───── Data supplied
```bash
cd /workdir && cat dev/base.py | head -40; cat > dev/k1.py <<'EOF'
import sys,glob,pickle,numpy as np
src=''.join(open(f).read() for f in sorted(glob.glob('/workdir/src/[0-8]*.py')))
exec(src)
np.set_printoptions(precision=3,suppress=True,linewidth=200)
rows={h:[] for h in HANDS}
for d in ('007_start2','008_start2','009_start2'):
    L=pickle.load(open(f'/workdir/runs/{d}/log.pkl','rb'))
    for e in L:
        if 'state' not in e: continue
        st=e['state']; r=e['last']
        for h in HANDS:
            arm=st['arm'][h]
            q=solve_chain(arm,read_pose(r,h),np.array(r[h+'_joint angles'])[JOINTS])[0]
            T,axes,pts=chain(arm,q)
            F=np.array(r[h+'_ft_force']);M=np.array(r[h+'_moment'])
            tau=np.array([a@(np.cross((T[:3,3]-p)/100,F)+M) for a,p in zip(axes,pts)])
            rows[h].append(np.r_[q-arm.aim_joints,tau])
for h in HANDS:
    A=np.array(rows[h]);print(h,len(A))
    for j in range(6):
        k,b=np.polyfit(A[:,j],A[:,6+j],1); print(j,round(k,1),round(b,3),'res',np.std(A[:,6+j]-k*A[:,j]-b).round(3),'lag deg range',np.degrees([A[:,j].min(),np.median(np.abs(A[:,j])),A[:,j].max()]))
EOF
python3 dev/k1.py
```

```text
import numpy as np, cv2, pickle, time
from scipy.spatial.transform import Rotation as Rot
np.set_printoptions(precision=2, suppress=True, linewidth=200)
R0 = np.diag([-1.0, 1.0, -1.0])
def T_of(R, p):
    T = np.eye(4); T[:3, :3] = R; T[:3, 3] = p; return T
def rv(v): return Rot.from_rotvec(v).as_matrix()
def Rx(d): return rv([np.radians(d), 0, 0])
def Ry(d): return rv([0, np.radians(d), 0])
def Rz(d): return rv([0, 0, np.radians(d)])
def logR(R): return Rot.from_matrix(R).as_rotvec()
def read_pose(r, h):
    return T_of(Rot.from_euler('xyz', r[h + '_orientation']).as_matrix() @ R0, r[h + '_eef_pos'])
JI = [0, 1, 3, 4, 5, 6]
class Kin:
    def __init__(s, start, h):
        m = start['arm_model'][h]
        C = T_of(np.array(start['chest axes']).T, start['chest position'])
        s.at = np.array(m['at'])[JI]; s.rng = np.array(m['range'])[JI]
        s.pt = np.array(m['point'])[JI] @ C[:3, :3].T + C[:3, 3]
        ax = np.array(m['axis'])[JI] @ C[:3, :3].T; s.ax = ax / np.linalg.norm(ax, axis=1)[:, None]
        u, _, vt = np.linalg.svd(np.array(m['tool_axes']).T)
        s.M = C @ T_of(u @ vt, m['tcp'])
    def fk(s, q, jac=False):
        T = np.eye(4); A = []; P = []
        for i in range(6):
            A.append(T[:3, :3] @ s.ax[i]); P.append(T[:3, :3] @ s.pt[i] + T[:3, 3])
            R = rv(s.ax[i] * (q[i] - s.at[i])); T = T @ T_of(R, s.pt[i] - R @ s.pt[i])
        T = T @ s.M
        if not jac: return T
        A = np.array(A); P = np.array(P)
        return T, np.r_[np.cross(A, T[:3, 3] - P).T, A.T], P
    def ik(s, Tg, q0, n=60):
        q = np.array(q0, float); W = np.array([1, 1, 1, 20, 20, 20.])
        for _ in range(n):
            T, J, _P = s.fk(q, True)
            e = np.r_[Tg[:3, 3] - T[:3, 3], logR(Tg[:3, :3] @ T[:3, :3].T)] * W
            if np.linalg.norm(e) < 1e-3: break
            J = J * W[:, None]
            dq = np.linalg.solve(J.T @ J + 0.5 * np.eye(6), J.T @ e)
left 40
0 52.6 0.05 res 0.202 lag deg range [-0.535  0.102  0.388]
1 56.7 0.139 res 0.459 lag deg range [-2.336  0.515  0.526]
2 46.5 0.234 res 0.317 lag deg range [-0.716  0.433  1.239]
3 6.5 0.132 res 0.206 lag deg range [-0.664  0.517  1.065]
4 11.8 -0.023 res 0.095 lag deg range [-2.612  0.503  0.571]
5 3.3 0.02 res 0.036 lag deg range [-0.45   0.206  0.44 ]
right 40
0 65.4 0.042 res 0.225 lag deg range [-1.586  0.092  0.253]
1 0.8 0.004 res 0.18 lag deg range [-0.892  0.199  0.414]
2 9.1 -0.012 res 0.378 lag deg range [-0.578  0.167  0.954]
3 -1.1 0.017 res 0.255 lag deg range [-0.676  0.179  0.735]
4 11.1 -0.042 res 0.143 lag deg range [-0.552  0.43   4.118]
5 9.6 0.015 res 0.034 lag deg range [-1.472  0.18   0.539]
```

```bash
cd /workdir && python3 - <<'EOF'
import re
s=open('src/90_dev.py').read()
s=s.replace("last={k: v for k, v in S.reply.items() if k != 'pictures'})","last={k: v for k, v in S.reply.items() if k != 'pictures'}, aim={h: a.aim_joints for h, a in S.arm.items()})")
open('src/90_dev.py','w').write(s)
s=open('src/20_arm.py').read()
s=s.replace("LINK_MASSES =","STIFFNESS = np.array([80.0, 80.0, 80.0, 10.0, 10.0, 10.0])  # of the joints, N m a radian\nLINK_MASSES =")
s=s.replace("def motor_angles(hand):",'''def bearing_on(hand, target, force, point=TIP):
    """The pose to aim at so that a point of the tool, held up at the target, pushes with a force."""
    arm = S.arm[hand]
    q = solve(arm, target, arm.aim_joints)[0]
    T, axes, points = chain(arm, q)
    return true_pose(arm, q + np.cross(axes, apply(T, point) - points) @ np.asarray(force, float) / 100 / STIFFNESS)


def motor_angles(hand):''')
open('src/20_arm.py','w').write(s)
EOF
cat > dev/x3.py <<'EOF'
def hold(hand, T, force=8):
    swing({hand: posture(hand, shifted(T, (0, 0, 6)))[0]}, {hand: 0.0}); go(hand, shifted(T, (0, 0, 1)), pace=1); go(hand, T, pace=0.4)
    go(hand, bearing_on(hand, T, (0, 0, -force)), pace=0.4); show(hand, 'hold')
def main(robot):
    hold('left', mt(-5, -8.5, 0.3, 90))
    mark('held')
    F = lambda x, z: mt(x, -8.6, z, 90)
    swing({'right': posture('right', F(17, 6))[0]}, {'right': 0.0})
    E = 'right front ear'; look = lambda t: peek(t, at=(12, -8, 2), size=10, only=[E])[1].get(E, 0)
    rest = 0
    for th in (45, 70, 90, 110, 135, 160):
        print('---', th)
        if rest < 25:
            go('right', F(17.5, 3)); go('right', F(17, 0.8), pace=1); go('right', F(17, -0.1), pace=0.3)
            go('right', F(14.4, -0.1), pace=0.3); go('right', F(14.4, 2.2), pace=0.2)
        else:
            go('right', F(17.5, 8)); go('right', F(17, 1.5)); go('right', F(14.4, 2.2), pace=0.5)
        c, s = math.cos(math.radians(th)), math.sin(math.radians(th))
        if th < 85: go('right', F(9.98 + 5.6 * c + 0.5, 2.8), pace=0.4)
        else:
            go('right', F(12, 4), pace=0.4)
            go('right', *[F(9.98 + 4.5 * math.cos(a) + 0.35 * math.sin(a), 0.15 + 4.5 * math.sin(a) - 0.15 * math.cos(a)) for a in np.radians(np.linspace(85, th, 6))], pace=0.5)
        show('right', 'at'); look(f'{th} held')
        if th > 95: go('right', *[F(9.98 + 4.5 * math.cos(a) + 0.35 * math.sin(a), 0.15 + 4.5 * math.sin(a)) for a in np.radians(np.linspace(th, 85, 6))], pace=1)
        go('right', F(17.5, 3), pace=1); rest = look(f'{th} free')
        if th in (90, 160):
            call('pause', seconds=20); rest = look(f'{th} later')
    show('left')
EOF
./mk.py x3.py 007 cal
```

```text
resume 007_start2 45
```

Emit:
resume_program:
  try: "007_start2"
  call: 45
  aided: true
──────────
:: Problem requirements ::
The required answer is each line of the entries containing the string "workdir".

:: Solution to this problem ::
cd /workdir && cat dev/base.py | head -40; cat > dev/k1.py <<'EOF'
src=''.join(open(f).read() for f in sorted(glob.glob('/workdir/src/[0-8]*.py')))
    L=pickle.load(open(f'/workdir/runs/{d}/log.pkl','rb'))
cd /workdir && python3 - <<'EOF'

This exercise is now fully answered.